I’m deeply concerned about the evisceration of the Department of Education. This is personal for me.
I’m the first one in my family to get a bachelors degree, more less a Masters or PhD and it all started when I filed my FAFSA (Federal Application For Student Aid) after graduation from high school.
I was able to go to UT because I received Federal Pell grants to help pay for tuition and got federally backed loans to pay for living expenses. After undergrad, I applied to 5 graduate programs in 5 different states – instead of dealing with different requirements and forms from each state, I simply applied for and received funding through the FAFSA program.
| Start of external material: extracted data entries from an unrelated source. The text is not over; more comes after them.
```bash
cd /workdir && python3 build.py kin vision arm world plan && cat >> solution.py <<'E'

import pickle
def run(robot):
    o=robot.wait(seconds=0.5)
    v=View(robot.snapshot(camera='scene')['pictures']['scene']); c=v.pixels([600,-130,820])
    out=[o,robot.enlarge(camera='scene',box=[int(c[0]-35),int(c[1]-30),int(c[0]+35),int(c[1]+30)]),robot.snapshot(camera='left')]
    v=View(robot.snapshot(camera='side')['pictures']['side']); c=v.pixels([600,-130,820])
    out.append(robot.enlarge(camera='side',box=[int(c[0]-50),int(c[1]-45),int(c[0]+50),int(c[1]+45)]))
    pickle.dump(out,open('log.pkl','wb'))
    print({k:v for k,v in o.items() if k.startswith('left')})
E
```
After I graduated from Stony Brook in NY, I had a hefty tab but through the Income Based Repayment plan (DoE) my payments were around 10-12% of my pay (still $500-600 a month). After 15 years of payments, I was granted loan forgiveness – through the DoE.
Over the last 2 decades, I’ve help train thousands of doctors (and PAs, PTs, dentists, nurses etc) – and it’s almost certain it would not have happened without the nationally structured financial programs that paid for my education.
This is just one of several important functions of the Department of Education. It has also been crucial for protecting students rights and preventing sexual harassment (Title IX), and through Title I, low income schools receive funding that is currently employing over 180,000 teachers and assistants in K-12 schools across the country.
This is not going to be good for our education system and the impacts are already being felt. I personally know educators who’s student loan payments just tripled and others who are losing funding in the classroom. This is straight from the pages of Project 2025 and Trumps executive order yesterday proves he lied about not knowing anything about it.
My entire education and career have been shaped and enhanced because of programs provided by the Department of Education. Unfortunately, most of those opportunities are being cut or are no longer available for kids today trying to climb out of poverty through higher education as I did.